Version 3 of Alternative for the API of Tcllib's geometry package

Updated 2021-02-04 08:52:33 by arjen

Arjen Markus (29 january 2021) Manfred Rosenberger (of rattleCAD fame) and I discussed the API of the geometry package in Tcllib. Currently the package uses names like calculateDistanceToLine for many of its procedures, the arguments being, respectively, a point and a line.

Note: this page is meant to discuss the ideas for an alternative API

Description of the alternative

While descriptive, the names are long and may be difficult to read/decypher. What is more, there is no flexibility in what object is the most important: in some cases you can have a bunch of points for which you need to determine the distance to a line, making the line the more important of the two and in other cases you may find that some point is the centre of the universe. Then the order of the arguments would be preferably the other way around.

Another drawback of the current API: it is not easy to get an overview of the procedures that are available for a particular type of object. At best this can be done by searching for the procedures that have "point" in their name. But it depends on the consistency of the names. For instance a rectangle can be constructed via the proc nwse, a name referring to the arguments, the nort-west and south-east corners.

A clear alternative could possibly be to use TclOO and create point and line objects, each with their own set of methods.
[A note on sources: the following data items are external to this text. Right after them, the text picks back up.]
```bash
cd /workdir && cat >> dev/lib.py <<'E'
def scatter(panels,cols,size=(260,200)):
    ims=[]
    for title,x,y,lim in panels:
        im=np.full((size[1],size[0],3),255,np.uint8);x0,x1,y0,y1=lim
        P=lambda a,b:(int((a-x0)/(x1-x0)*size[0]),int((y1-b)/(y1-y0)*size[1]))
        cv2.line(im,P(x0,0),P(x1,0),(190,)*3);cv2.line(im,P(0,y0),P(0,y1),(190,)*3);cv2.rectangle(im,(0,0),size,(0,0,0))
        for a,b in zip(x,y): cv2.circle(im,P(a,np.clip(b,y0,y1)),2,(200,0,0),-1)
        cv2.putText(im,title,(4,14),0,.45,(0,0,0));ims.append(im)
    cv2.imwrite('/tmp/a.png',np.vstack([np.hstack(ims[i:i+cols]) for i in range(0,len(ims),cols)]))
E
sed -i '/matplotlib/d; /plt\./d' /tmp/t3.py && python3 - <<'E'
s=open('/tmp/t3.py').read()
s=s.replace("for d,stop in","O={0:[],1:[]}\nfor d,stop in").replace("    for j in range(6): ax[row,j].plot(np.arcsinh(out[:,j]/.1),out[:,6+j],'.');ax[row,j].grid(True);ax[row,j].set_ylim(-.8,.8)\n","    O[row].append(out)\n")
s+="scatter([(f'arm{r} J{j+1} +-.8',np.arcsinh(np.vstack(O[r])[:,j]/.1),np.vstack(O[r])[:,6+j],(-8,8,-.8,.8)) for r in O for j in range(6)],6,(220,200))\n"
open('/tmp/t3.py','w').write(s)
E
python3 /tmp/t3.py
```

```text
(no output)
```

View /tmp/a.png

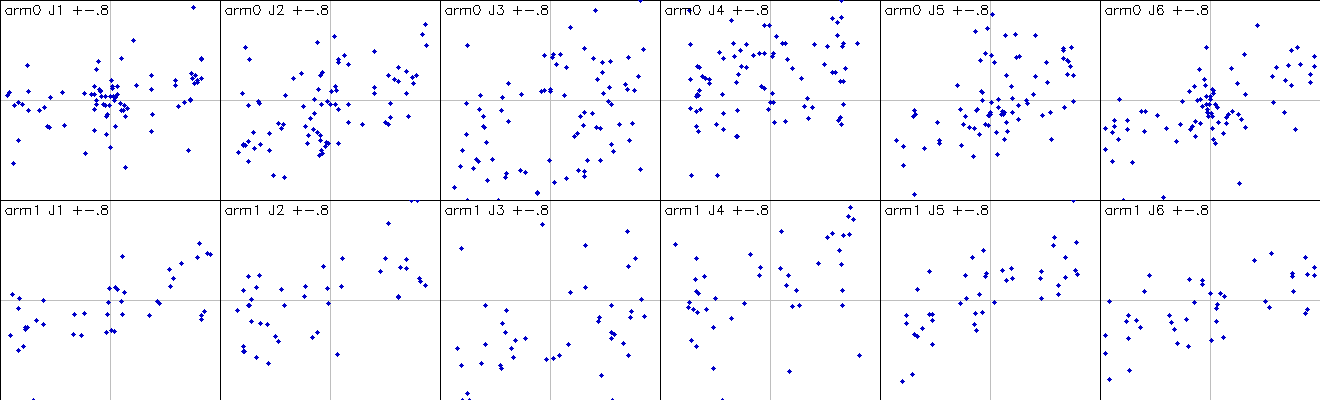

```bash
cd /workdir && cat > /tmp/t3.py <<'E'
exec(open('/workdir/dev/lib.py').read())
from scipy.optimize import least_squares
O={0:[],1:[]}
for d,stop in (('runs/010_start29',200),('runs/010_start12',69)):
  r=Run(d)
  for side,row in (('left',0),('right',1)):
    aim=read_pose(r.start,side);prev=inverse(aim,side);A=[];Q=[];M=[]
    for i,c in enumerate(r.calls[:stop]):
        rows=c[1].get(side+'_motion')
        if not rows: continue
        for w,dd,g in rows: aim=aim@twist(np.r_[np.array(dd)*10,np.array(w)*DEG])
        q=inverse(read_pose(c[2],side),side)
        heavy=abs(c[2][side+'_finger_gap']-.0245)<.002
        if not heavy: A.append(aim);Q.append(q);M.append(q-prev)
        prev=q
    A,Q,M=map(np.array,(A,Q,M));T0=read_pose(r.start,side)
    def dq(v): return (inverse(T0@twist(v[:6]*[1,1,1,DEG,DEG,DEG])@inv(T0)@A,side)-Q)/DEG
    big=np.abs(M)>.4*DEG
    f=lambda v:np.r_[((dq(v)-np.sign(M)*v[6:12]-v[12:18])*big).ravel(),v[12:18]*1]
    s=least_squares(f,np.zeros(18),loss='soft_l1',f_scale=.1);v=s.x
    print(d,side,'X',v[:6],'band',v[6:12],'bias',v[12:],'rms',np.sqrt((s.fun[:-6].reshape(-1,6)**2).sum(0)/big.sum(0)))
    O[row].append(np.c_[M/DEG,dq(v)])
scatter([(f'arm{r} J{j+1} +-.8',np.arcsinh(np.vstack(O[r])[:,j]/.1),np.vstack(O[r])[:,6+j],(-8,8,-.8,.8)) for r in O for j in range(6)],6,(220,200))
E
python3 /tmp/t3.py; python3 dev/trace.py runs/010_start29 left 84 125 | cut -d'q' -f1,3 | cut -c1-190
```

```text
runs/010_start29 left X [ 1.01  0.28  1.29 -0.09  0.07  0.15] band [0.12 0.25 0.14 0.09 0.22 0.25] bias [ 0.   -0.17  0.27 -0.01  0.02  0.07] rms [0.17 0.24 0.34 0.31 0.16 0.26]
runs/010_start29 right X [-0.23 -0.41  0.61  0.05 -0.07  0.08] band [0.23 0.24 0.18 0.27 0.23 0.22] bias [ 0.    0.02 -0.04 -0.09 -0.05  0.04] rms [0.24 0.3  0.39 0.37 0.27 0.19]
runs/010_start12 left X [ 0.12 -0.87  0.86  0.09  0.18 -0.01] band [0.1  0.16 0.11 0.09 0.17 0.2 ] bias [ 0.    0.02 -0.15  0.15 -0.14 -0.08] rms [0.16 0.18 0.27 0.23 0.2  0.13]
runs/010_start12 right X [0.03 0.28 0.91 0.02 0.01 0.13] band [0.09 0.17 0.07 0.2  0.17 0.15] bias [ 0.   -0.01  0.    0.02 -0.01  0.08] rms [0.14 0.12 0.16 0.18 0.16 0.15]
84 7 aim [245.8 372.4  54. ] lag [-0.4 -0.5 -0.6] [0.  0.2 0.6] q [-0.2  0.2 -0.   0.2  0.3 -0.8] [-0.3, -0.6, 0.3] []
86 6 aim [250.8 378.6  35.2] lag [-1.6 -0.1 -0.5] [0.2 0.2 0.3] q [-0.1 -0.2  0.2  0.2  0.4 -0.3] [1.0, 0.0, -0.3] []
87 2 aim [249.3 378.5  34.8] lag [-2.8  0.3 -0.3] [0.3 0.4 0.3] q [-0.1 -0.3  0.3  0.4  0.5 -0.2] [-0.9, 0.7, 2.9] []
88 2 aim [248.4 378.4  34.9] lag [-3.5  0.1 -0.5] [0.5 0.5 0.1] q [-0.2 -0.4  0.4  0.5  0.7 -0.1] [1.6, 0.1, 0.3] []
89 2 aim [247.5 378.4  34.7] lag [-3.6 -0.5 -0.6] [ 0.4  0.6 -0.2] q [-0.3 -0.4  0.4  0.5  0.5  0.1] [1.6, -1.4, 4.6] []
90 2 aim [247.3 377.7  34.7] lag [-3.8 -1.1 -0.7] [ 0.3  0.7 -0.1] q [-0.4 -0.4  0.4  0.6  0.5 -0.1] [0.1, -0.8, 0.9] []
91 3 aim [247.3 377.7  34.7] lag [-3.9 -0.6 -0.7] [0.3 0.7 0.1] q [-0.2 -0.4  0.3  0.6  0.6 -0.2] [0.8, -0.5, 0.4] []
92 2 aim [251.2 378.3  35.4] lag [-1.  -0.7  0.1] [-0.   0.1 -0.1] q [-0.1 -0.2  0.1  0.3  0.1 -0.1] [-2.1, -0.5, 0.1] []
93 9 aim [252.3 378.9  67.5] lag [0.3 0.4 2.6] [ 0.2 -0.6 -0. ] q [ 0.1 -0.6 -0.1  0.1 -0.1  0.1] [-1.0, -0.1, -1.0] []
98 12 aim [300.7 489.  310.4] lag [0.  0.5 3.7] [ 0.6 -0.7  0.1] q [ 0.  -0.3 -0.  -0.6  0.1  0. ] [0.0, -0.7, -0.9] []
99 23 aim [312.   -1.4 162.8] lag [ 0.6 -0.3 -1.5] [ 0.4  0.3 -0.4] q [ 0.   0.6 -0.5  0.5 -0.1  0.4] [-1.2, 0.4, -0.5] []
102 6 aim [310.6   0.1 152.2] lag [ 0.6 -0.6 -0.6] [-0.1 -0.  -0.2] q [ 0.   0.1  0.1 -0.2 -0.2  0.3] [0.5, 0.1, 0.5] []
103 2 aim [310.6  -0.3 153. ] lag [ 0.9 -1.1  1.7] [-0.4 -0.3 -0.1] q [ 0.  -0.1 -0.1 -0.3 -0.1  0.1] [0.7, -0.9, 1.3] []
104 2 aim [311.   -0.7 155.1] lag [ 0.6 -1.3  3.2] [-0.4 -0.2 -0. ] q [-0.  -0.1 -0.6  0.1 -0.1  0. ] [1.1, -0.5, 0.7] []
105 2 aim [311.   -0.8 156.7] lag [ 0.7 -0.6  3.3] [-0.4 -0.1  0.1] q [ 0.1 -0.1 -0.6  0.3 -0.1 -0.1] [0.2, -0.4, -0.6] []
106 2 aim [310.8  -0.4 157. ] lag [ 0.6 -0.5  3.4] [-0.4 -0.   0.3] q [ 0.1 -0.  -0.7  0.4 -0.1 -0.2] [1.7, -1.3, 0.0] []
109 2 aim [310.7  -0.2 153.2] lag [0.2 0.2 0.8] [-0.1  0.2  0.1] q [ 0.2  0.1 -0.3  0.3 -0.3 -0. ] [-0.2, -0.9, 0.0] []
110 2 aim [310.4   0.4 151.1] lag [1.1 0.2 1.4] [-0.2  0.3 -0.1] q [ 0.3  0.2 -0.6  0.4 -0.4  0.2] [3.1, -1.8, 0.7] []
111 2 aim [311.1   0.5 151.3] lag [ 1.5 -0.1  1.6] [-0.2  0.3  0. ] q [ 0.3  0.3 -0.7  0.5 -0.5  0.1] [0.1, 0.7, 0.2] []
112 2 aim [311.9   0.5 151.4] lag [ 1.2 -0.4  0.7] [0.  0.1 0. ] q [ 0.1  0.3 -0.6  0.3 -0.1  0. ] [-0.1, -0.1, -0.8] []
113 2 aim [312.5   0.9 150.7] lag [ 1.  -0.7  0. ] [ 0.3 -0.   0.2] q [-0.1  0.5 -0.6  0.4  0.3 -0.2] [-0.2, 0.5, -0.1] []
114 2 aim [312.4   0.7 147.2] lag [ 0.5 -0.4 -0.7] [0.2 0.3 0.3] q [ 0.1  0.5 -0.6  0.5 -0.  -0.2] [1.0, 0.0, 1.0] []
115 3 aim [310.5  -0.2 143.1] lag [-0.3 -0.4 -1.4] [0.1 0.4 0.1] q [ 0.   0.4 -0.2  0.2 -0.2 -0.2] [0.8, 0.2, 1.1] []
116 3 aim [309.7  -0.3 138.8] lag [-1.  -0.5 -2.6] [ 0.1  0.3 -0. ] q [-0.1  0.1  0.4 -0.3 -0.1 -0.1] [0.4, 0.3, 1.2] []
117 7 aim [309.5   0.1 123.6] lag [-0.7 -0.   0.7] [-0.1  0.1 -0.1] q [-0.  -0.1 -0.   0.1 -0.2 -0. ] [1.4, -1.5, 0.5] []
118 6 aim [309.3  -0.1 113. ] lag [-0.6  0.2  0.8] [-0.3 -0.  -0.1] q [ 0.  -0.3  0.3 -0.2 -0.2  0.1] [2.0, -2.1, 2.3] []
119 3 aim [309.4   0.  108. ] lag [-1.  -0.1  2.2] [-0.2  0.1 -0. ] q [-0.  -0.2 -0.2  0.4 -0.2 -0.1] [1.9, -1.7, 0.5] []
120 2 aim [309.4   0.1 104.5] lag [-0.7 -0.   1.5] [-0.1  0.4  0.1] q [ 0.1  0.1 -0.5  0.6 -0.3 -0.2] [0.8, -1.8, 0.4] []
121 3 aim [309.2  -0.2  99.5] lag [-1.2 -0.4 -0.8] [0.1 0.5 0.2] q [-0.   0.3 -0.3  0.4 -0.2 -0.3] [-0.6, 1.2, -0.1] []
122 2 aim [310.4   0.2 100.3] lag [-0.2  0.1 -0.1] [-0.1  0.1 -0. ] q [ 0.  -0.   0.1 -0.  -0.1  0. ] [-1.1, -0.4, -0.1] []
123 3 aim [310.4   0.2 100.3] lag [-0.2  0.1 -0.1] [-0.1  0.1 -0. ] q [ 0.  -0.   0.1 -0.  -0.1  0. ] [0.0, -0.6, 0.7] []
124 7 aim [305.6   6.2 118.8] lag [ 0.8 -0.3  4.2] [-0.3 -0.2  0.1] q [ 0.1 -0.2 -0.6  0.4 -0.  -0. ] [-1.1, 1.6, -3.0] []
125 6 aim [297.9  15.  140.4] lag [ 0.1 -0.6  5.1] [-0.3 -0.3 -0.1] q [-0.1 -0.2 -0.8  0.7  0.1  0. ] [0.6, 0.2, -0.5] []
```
But that feels as rather heavy. The geometrical objects we deal with are short-lived and they are never extended in any way. Creating actual objects in the object-oriented way would be overkill.

Manfred devised an alternative, based on namespace ensemble:

# Minimal example

package require math::geometry

namespace eval ::math::geometry::line {
    namespace ensemble create -parameter line
    namespace export distanceToPoint

    namespace import ::math::geometry::*

    proc distanceToPoint {line p} {
        ::math::geometry::calculateDistanceToLine $p $line
    }
}

namespace path ::math::geometry

set line  [list 0 0 1 0]
set point [list 1 1]
puts "Distance: [line $line distanceToPoint $point]"

By using the -parameters option of the namespace ensemble command we can emphasize the importance of the first argument - it is the central geometrical object.

Unfortunately, this becomes awkward for commands to "create" a new geometrical object:

   set point [point $x create $y]

For this type of commands we could use either of these:

   set p [create point $x $y]  ;# "create" a separate ensemble

   point p create $x $y ;# the first argument the name of a variable

So, basically, that is the idea:

  • Group the commands into separate ensembles
  • Provide alternatives where the "primary" object is the first argument
  • Reuse all the code in the geometry package and only/mostly provide wrappers to get a light-weight, object-oriented, API

Discussion

Is this a useful idea?

APN I like the idea behind ensembles but as a *personal* preference, I much prefer all the command and subcommand tokens to come at the beginning. So,

point create p $x $y

Also, not sure performance matters here but ensembles are slower to invoke than procedure calls (i.e. point create vs point::create). This is of course a nit, and I use ensembles all the time anyways.

AM Thanks for your comments - and the remark about performance. That would certainly be of interest, but we should measure the consequences of this particular style before we dismiss it :).

AM (4 february 2021) I tested this using the following little program":

# chkensemble.tcl --
#     Check properties of ensembles
#
package require math::geometry

namespace eval ::math::geometry::line {
    namespace ensemble create -parameter line
    namespace export distanceToPoint

    namespace import ::math::geometry::*

    proc distanceToPoint {line p} {
        ::math::geometry::calculateDistanceToLine $p $line
    }
}

#namespace eval ::math::geometry {
#    namespace export line
#}

#namespace import ::math::geometry::*
namespace path ::math::geometry

set line  [list 0 0 1 0]
set point [list 1 1]
puts "Distance - ensemble: [time {line $line distanceToPoint $point} 1000000]"
puts "Distance - direct:   [time {line::distanceToPoint $line $point} 1000000]"

The result was:

Distance - ensemble: 2.083693 microseconds per iteration
Distance - direct:   1.711088 microseconds per iteration

So using an ensemble is slower, by 20%, at least in this experiment, but the nice thing is that you can use either interface.